ドアを開く際、戸尻に押しこむことで全開状態を維持できるホールドオープン機能やエアブレーキによるスピード調整機構にも対応します。

バリアフリーな作り

バリアフリー化できることも、ハンガードアを設置するメリットの一つです。

ハンガードアを設置すると、床部分にレールがないため、つまずいて転倒する原因になる段差が生じません。これにより、車いすやベビーカー、杖などを使用している高齢者や体の不自由な方の移動がスムーズになります。その結果、病院や福祉施設などで安全で快適なバリアフリー空間を作れるでしょう。
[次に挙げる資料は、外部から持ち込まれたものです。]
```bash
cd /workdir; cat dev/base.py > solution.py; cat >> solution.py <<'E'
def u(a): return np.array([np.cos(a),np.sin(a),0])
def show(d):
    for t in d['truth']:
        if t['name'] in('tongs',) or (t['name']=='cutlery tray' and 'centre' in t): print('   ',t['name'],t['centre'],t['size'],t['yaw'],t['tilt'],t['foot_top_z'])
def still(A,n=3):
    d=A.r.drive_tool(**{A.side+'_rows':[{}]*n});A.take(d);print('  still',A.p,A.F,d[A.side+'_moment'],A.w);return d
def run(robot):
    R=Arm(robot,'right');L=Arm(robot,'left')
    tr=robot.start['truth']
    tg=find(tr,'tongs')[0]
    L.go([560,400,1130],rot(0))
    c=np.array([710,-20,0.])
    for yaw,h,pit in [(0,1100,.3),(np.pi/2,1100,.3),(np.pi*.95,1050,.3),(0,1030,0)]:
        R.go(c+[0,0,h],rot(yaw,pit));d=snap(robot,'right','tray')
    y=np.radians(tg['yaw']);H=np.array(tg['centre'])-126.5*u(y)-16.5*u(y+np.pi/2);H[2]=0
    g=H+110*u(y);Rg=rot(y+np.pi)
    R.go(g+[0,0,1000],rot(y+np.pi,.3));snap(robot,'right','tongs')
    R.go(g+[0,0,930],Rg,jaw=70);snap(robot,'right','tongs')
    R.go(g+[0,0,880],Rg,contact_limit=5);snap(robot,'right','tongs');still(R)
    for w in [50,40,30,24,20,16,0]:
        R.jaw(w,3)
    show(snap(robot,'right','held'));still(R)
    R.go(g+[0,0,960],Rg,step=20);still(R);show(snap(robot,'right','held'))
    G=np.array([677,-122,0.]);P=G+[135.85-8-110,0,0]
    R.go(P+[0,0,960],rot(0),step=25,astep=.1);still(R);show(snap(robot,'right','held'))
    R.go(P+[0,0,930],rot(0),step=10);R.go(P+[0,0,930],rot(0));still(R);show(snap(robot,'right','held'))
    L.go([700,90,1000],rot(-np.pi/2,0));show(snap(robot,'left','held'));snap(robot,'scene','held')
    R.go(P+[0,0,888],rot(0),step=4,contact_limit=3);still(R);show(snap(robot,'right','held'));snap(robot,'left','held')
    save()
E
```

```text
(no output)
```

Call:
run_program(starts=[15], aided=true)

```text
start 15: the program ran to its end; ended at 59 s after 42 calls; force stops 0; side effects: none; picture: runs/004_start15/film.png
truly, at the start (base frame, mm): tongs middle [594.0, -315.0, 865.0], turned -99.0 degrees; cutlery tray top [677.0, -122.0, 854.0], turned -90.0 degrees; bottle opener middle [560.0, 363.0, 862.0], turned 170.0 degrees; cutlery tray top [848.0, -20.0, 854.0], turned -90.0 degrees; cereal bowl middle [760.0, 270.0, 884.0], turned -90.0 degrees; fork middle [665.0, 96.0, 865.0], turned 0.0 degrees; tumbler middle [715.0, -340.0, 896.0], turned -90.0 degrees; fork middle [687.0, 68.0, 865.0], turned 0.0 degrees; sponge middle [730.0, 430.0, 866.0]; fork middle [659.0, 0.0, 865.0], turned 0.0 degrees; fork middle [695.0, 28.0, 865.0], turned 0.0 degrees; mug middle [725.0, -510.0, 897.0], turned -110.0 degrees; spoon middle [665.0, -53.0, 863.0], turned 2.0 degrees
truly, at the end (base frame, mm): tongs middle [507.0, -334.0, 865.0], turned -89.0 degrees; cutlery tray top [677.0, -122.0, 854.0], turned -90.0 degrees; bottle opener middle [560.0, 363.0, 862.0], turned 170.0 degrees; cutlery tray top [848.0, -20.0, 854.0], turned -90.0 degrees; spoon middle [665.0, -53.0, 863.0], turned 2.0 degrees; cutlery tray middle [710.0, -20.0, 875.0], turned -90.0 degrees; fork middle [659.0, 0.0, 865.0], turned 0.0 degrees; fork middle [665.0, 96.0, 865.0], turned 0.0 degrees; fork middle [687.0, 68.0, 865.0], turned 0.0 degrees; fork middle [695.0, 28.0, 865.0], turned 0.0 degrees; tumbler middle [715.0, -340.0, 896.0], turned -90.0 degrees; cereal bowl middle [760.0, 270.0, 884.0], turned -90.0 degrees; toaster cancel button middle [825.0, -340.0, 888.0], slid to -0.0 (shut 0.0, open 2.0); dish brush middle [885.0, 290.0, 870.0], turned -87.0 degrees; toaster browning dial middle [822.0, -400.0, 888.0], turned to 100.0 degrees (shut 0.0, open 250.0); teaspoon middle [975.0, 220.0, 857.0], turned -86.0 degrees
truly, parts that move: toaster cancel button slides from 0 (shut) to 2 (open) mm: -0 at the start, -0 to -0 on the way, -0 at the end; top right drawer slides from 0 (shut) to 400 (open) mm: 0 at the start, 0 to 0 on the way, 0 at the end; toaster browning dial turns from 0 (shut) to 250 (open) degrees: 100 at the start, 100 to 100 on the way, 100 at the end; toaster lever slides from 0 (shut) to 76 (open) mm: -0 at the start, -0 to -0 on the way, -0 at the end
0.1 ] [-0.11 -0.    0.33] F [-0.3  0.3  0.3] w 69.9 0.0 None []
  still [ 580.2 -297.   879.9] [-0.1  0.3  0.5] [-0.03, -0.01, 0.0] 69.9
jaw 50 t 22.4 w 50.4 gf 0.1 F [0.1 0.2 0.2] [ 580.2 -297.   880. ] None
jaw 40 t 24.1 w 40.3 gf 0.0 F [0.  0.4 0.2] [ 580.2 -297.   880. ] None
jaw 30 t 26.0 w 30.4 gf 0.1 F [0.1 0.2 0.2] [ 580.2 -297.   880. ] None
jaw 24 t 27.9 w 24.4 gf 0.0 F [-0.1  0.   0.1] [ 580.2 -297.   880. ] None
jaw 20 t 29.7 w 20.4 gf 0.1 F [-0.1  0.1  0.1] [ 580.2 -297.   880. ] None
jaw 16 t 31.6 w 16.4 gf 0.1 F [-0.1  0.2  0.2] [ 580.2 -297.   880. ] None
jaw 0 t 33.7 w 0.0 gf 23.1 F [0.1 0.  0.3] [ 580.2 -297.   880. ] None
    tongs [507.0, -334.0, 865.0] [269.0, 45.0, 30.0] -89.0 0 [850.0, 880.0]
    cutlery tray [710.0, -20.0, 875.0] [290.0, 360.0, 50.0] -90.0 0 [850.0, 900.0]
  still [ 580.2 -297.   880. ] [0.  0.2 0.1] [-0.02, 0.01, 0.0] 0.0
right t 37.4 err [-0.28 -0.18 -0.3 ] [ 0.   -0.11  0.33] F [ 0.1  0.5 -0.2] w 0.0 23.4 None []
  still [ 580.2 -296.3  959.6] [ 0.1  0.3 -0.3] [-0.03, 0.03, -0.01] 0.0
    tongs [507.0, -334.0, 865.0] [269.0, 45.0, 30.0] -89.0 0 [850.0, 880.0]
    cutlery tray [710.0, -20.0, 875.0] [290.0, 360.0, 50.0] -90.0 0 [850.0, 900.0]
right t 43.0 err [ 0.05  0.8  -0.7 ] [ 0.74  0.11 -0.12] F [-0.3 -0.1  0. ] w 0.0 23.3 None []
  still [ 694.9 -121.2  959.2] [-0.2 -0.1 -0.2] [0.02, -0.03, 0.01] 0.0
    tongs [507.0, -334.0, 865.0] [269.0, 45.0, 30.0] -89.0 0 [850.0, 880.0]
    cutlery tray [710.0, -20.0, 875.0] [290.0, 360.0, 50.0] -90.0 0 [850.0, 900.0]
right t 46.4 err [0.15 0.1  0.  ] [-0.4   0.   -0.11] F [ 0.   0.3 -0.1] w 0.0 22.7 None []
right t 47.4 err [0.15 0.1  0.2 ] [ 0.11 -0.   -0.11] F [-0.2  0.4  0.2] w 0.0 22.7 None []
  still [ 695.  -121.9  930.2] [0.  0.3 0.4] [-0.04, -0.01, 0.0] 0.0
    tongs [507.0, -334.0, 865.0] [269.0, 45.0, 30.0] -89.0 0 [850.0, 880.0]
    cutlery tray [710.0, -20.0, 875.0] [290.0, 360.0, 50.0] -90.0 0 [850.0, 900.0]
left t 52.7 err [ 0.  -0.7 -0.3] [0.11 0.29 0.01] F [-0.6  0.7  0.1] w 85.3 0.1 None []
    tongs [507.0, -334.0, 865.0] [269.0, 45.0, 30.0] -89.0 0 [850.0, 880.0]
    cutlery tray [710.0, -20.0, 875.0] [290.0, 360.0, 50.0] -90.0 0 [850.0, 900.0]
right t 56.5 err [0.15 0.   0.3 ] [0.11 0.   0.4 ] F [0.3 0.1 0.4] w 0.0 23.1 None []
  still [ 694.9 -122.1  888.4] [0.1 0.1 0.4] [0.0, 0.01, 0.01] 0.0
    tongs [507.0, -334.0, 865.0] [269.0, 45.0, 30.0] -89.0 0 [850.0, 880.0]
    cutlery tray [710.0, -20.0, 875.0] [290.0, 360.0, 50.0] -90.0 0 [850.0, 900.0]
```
さらに、ハンガードアは開閉に必要な力が少なくて済むことも大きな特徴です。そのため、手や腕の力が低下している方でも、少しの力で扉を開閉できます。自分の力で開閉しやすいので、指を挟んでしまうリスクも軽減され、介助者の負担軽減が期待できることもメリットの一つです。

 

病院の施工型パーテーションのスライドドア

 

5.ハンガードアのデメリット

 基本的にはメリットの多いハンガードアですが、一部デメリットもあります。ここでは、ハンガードアを検討するに当たり知っておくべきデメリットを3つ紹介します。

コストが高い

ハンガードアを設置するデメリットの一つは、コストの高さです。

ハンガードアは、扉のパネルの重さを支えるために、頑丈な部品を使用する必要があります。そのため、一般的な引き戸と比べて、比較的コストが高めになる傾向があります。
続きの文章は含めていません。